On July 10, 2015 the Centers for Disease Control (CDC) released Morbidity and Mortality Weekly Report (MMWR) on the Heroin epidemic that is sweeping the United States. By the standard of the Internet, this is old news by now but I’m just getting around to writing about it. And the report identifies critical information the public—and public officials—need to be aware of so the more publicity the better.
The big finding from the report is that heroin use has increased overall by 63% between 2002 and 2013 and amongst virtually all demographics regardless of gender, ethnicity, or socioeconomic status.
Even more striking is heroin deaths have quadrupled between 2002-2013.
Nearly all heroin users have also used at least 1 other drug.
As confirmed by many other reports, abuse of prescription opioid painkillers increases your risk of heroin use 40X! And 45% of heroin users are also addicted to opioid pain medication.

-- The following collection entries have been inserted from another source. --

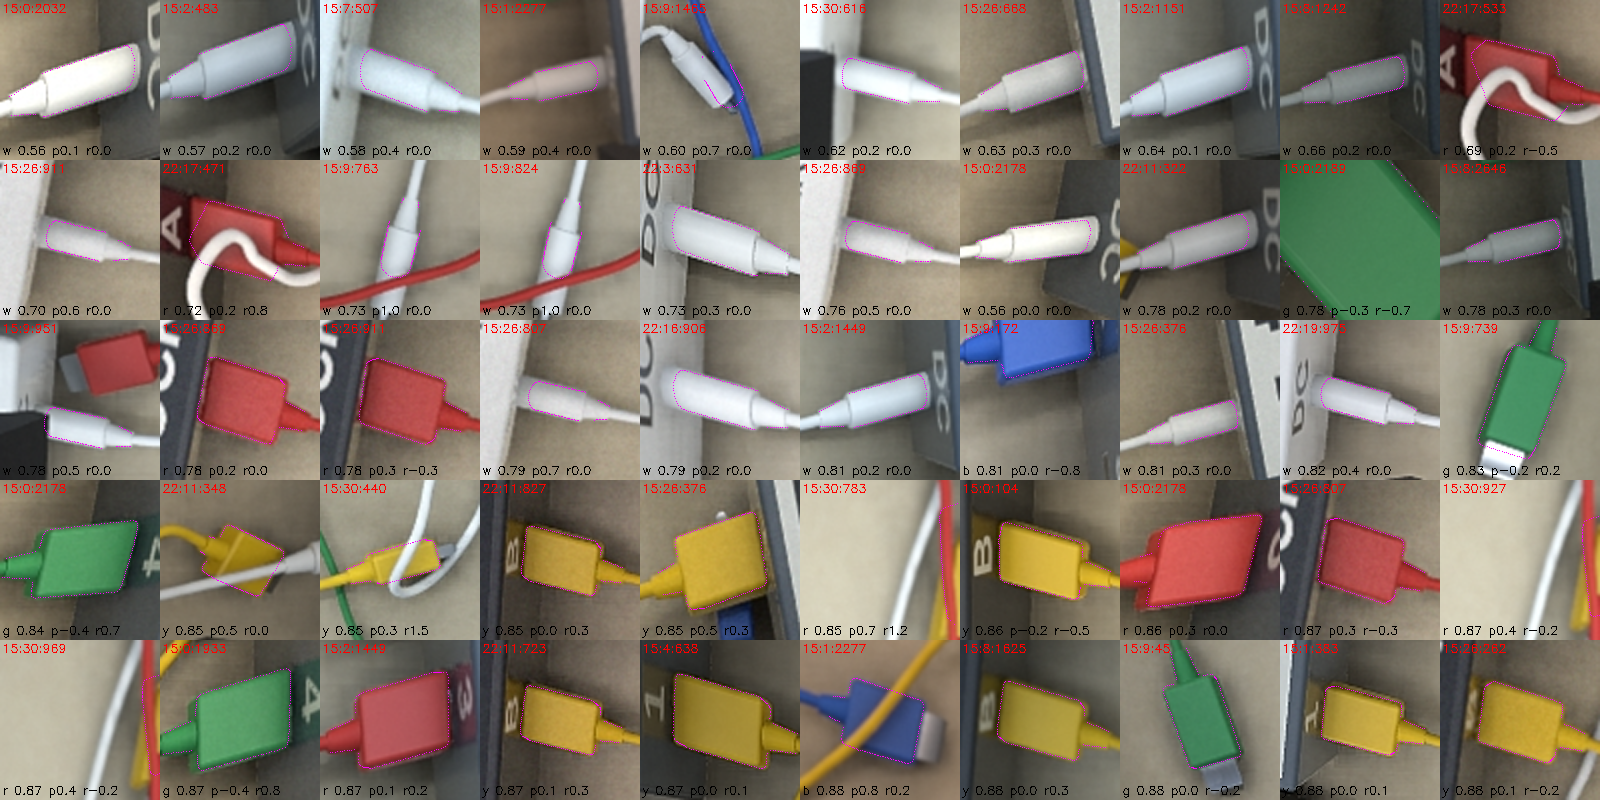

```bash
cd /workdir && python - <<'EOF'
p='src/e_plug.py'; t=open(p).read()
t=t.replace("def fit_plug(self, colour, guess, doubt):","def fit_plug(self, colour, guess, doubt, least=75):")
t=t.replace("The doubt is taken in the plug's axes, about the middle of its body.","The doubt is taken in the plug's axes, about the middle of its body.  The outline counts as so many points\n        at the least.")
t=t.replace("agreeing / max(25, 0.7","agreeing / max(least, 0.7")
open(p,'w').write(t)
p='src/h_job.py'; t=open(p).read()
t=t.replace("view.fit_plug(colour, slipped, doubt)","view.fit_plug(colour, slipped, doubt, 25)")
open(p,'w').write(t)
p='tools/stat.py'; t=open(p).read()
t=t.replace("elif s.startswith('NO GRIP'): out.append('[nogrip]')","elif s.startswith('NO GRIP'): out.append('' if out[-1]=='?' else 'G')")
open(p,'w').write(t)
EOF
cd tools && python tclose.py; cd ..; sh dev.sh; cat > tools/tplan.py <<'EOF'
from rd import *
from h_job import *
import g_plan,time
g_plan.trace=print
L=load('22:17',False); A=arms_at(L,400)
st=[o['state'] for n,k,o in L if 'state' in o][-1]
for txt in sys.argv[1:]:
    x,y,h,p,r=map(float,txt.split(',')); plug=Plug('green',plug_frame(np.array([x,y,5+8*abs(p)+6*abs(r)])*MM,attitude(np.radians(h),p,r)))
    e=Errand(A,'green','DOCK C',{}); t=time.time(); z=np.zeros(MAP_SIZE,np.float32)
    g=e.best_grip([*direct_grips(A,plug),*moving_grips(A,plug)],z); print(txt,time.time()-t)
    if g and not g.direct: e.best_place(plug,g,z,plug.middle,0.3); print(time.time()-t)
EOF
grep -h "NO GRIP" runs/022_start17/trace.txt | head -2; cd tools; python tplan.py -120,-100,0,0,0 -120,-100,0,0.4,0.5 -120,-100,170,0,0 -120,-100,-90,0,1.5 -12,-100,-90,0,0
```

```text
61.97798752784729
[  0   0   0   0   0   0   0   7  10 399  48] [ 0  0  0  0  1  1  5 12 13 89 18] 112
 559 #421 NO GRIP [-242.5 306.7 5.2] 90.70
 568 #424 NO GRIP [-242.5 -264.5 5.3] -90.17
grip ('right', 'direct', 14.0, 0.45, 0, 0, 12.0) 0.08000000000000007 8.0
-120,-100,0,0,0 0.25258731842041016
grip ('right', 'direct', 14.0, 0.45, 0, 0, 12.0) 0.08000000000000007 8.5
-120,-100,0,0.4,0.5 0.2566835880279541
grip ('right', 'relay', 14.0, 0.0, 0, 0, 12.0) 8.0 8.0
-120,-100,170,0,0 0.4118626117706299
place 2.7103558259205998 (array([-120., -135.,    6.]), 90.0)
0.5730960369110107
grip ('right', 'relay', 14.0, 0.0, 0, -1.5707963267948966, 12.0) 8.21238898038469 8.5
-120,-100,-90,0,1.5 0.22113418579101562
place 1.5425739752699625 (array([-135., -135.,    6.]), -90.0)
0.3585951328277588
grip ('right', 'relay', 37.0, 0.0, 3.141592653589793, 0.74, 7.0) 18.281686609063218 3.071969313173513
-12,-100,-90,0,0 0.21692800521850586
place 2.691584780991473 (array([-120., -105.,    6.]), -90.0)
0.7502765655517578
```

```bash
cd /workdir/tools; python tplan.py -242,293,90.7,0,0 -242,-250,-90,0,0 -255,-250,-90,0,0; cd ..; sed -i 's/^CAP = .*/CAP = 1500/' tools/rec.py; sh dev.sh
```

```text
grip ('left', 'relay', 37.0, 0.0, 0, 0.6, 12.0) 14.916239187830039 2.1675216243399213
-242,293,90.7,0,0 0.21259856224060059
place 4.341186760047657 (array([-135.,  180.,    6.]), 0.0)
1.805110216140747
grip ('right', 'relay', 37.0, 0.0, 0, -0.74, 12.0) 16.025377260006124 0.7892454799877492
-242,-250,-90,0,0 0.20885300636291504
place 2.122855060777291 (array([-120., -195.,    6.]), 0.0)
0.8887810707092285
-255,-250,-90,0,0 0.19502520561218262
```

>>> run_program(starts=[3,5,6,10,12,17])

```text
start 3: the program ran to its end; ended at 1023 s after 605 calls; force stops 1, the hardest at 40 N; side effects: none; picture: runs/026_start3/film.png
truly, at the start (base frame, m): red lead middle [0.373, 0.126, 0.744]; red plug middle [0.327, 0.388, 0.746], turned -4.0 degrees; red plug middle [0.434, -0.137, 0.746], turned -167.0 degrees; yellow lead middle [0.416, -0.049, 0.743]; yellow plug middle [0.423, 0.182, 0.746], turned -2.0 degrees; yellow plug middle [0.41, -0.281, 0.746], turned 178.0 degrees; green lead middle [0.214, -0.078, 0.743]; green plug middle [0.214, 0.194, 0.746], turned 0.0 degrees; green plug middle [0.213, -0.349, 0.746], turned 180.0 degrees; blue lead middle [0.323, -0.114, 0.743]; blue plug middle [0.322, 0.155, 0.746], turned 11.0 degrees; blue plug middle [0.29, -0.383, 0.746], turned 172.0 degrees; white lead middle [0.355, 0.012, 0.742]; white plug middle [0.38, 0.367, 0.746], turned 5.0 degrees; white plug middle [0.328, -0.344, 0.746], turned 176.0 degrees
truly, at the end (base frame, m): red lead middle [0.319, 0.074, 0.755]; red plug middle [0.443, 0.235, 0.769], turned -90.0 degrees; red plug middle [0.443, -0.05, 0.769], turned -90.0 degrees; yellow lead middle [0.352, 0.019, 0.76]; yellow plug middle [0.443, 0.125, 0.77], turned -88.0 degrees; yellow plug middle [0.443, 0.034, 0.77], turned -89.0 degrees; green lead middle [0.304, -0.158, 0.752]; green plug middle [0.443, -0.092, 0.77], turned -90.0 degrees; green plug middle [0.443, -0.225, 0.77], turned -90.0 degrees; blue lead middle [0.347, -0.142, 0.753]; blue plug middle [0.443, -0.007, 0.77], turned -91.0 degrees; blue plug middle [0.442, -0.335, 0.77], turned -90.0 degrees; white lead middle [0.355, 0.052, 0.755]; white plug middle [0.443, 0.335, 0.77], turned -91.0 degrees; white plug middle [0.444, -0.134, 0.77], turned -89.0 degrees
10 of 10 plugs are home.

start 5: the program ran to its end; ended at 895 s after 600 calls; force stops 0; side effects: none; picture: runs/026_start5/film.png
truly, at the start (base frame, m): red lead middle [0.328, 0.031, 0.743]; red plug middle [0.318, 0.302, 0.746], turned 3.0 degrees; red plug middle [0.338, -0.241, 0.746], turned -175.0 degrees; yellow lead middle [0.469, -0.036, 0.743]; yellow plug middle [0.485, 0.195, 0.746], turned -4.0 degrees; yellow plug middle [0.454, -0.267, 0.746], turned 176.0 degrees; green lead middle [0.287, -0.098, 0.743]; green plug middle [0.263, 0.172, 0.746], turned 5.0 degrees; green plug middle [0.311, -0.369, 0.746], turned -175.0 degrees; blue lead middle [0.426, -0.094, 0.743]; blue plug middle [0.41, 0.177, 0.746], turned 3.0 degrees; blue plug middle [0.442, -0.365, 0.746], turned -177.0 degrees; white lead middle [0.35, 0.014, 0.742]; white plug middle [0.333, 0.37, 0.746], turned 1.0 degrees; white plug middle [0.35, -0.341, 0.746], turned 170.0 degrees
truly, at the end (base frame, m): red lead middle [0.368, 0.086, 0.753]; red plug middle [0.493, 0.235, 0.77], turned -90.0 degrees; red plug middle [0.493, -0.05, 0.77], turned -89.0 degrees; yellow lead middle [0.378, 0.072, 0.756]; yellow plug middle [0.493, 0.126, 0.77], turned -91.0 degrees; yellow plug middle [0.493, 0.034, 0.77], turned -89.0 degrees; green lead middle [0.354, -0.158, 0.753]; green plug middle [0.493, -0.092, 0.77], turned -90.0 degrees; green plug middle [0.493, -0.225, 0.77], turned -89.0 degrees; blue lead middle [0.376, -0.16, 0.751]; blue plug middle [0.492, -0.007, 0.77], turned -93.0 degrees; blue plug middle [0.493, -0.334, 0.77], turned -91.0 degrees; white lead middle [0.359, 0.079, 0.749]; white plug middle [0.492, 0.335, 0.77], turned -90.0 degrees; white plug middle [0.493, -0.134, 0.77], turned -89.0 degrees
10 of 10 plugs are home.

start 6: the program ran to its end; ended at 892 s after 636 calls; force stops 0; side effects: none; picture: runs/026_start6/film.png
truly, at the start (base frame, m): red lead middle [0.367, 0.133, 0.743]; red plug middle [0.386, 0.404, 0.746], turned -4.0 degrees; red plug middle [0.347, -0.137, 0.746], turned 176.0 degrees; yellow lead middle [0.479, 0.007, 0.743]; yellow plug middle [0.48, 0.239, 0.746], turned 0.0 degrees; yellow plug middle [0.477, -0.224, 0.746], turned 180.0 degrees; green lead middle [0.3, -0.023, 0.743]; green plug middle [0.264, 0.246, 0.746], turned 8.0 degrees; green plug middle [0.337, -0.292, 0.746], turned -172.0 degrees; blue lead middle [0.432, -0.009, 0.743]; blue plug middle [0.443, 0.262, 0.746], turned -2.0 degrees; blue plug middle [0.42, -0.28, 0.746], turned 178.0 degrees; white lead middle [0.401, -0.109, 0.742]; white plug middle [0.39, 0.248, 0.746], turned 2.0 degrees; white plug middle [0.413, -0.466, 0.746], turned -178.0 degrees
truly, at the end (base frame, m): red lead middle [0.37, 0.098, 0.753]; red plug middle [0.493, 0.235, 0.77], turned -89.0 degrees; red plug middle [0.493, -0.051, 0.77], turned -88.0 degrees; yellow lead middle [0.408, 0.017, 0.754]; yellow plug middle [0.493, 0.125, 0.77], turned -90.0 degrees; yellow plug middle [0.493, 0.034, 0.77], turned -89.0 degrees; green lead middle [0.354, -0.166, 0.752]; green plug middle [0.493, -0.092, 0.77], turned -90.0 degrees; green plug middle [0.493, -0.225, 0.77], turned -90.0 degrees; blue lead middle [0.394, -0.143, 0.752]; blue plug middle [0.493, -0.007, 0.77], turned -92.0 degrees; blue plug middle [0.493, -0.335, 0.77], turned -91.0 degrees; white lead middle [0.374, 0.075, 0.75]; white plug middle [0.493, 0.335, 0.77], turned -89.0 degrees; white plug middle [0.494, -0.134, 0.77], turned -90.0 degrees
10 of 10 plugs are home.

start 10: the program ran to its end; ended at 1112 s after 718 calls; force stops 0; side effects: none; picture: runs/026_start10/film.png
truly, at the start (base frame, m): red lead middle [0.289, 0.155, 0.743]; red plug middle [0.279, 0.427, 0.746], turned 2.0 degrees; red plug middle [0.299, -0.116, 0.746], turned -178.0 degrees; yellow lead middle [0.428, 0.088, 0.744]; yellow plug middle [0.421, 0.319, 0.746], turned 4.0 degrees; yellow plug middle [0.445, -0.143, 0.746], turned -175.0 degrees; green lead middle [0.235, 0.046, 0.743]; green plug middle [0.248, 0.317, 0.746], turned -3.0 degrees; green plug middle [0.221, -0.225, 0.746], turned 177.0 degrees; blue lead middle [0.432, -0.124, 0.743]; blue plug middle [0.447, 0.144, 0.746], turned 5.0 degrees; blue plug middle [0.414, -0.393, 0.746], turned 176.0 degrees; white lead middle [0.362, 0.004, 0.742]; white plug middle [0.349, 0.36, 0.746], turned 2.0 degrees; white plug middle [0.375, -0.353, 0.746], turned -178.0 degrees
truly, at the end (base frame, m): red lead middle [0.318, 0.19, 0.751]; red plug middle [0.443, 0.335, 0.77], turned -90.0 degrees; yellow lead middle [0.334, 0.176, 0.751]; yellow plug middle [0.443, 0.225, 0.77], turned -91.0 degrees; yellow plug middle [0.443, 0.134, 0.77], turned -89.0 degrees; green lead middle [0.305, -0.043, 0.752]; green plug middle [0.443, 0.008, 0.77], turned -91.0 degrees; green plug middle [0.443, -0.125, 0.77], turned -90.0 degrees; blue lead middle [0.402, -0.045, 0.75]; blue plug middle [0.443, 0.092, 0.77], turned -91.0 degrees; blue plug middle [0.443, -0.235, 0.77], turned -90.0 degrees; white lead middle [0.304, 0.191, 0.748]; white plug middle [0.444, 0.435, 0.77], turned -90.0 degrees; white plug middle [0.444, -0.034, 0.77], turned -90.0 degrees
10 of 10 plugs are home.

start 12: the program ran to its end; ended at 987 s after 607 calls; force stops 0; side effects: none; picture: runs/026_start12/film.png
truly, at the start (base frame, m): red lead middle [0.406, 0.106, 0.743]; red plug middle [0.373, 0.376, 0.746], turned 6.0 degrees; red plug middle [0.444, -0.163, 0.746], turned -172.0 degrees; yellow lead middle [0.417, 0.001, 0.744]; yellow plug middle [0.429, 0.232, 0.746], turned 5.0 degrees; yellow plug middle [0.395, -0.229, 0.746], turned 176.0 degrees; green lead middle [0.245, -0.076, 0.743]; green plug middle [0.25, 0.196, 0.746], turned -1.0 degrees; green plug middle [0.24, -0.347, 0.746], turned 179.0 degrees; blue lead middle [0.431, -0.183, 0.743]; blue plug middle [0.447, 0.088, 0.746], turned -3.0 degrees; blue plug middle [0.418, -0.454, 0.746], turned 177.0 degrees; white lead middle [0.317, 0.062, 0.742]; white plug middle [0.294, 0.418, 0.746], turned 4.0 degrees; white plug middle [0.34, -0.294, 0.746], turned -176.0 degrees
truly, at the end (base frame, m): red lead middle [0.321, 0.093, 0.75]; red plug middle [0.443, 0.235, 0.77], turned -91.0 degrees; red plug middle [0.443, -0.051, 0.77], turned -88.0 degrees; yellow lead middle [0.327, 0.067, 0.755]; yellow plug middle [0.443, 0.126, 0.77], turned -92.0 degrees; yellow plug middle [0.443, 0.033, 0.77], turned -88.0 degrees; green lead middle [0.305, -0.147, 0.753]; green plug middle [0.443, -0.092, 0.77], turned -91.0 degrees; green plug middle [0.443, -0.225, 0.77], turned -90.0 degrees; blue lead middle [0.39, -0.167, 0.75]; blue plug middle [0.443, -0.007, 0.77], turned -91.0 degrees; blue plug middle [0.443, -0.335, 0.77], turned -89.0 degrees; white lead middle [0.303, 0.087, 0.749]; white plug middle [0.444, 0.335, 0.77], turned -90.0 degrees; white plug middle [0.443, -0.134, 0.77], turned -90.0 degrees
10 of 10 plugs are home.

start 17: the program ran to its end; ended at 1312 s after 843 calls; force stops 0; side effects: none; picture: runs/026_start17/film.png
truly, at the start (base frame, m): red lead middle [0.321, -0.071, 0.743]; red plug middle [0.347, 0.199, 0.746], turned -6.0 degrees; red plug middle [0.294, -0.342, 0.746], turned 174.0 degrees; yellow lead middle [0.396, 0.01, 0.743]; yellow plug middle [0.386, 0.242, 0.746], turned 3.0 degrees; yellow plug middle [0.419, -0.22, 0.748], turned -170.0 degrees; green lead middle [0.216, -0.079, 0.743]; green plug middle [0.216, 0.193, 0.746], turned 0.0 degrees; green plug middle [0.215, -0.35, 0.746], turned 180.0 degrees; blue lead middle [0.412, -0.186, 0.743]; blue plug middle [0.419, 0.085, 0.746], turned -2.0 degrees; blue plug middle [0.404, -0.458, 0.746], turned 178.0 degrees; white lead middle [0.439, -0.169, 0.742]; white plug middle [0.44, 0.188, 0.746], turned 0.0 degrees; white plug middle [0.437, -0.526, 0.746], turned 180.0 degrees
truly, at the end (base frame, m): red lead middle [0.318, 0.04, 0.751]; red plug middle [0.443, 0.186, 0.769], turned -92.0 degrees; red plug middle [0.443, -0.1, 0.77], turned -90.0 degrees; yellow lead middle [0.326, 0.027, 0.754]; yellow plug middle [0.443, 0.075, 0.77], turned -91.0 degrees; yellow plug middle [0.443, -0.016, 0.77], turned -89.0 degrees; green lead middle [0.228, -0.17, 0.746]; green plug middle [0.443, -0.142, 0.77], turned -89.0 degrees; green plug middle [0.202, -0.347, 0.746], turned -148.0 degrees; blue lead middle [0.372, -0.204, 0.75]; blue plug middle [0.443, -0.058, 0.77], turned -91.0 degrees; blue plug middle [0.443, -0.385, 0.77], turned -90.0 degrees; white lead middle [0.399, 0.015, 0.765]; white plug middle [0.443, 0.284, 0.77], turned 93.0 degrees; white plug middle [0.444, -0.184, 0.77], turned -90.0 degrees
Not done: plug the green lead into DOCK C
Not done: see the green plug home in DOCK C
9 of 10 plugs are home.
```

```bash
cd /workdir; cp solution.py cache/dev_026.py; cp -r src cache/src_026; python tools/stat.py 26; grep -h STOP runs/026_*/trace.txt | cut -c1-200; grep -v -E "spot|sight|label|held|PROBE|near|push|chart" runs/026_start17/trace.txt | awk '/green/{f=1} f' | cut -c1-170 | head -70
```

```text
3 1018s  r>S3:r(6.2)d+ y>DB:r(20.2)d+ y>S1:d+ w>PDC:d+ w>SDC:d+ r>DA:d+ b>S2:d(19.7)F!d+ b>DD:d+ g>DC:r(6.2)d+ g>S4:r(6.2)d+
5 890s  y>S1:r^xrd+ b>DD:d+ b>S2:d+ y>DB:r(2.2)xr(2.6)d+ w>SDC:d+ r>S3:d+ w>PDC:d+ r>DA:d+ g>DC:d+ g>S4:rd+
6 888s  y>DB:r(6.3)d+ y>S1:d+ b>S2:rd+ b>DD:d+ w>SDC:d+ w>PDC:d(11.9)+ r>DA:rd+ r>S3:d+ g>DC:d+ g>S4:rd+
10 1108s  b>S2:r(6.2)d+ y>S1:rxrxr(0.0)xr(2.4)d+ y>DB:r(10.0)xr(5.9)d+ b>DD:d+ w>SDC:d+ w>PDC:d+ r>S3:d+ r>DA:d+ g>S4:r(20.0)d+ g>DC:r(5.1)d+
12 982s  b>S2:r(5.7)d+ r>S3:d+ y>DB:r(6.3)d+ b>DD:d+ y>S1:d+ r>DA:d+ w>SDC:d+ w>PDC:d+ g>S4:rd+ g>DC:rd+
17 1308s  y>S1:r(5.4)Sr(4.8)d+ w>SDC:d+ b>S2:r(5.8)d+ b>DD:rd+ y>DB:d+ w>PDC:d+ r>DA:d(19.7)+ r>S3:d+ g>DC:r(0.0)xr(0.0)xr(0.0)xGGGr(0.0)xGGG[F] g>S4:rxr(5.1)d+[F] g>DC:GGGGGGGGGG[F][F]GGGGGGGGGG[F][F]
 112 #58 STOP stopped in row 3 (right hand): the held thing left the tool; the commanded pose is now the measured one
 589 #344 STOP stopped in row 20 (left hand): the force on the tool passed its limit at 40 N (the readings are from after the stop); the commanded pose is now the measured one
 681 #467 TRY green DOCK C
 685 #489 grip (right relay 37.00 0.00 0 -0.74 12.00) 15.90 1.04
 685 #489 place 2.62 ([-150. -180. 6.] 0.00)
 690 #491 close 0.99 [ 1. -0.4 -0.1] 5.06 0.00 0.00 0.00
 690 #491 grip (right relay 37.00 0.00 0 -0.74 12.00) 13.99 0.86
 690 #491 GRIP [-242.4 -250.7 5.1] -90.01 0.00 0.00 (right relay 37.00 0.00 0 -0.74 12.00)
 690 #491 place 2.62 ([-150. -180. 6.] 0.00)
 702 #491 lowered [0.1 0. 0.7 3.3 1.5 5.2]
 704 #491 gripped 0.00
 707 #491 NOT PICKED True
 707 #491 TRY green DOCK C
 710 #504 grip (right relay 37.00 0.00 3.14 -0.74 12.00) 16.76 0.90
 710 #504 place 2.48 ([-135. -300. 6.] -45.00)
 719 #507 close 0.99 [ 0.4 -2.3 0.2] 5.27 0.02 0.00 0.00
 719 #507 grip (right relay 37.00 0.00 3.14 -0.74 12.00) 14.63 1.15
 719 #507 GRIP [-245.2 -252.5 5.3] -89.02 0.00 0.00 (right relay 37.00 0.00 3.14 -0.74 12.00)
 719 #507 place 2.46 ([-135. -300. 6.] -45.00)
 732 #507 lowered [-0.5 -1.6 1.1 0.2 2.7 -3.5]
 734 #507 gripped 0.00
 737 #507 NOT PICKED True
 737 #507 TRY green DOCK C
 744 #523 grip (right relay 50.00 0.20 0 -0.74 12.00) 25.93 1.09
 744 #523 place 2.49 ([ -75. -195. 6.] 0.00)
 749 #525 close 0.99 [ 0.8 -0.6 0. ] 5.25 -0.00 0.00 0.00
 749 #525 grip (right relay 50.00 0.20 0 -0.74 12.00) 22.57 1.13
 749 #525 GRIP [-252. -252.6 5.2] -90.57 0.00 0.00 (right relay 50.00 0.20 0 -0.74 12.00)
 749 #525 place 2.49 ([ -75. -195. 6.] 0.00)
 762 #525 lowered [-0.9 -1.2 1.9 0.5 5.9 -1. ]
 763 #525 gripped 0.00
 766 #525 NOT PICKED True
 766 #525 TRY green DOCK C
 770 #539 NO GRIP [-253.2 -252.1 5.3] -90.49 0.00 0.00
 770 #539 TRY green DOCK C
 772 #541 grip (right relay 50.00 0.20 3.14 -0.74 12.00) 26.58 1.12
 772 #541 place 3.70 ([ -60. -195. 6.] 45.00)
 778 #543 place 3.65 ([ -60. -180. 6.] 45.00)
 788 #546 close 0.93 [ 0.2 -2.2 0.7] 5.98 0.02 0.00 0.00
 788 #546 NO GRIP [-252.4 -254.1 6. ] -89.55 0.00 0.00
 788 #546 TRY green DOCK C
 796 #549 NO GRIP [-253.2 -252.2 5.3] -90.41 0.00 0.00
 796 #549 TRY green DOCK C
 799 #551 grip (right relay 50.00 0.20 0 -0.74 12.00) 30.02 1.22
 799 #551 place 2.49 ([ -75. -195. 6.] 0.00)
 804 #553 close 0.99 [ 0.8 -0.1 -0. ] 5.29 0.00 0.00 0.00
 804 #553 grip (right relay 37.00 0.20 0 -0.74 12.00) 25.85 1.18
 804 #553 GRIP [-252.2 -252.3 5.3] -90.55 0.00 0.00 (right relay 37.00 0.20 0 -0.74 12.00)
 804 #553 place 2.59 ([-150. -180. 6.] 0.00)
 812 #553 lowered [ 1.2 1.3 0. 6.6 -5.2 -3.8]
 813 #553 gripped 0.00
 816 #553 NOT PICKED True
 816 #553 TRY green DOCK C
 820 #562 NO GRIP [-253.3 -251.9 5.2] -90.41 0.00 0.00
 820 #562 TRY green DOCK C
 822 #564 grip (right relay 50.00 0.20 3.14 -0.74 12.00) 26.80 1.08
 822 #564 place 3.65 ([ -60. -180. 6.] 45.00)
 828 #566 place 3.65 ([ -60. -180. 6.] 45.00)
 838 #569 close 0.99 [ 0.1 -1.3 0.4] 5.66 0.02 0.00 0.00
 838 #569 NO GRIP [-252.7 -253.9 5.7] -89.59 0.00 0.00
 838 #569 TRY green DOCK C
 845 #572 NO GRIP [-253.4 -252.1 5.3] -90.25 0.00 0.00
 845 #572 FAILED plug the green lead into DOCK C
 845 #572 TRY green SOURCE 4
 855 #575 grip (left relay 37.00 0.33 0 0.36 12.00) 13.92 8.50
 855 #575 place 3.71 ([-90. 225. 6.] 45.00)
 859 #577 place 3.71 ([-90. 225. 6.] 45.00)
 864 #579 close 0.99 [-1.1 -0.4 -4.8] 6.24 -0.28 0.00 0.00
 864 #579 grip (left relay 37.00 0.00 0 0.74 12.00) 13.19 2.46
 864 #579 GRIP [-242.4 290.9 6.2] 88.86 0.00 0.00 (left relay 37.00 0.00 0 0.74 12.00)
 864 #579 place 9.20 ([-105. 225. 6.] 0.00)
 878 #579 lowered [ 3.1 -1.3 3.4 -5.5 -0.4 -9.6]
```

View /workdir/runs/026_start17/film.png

The report offers several viable responses that should be taken to curb the heroin epidemic:
Prevent: prevent and reduce abuse of prescription opioid painkillers
Reduce: increase the availability of medication-assisted treatment (MAT), which combines proven, effective medications such as methadone and buprenorphine with counseling and behavioral therapies
Reverse: expand the use of the naloxone to prevent heroin overdose
Above all, increased education and awareness of the heroin epidemic and medications available to treat addiction (methadone, buprenorphine) and prevent overdoses (naloxone)
The report also argues that states must play a key role in addressing this epidemic through such measures as implementation/expansion of prescription drug monitoring programs, significantly increased availability and access to MAT and naloxone, improved educational programs, and other measures.
I hate to be condescending but how the scientific community perceives a phenomena and how the public at large perceive the exact same thing can be starkly different.
For example, there is still a debate over the scientific legitimacy of global warming and climate change. Of course, this flies in the face of reality. In the scientific community, there is no more doubt over climate change than there is over heliocentricity (the theory that states the Earth revolves around the Sun). Study after study comes to the came conclusion, the scientific evidence is overwhelmingly in favor. But I’m not writing to debate climate change.
The same type of dichotomy exists for replacement/maintenance therapies for addiction. Methadone and the related compound buprenorphine (Suboxone, one of its formulations) are still considered controversial or ineffective or “replacing one drug for another.”
In brief, methadone is a compound that acts on the same target as heroin (the mu opioid receptor) but unlike heroin, it acts for a very long time (24hrs). Dr. Vincent Dole, a doctor at the Rockefeller University in New York, and his colleague, Dr. Marie Nyswander, had the brilliant idea of using this very long-acting opioid compound as a way of treating heroin addiction. Indeed, methadone has the advantage of not producing the intense, pleasurable high that heroin produces but is still effective at curbing cravings for heroin and eliminating withdrawal symptoms. Dole and Nyswander published their first study in 1967 and methadone has been an approved—and effective—treatment for heroin addiction worldwide ever since.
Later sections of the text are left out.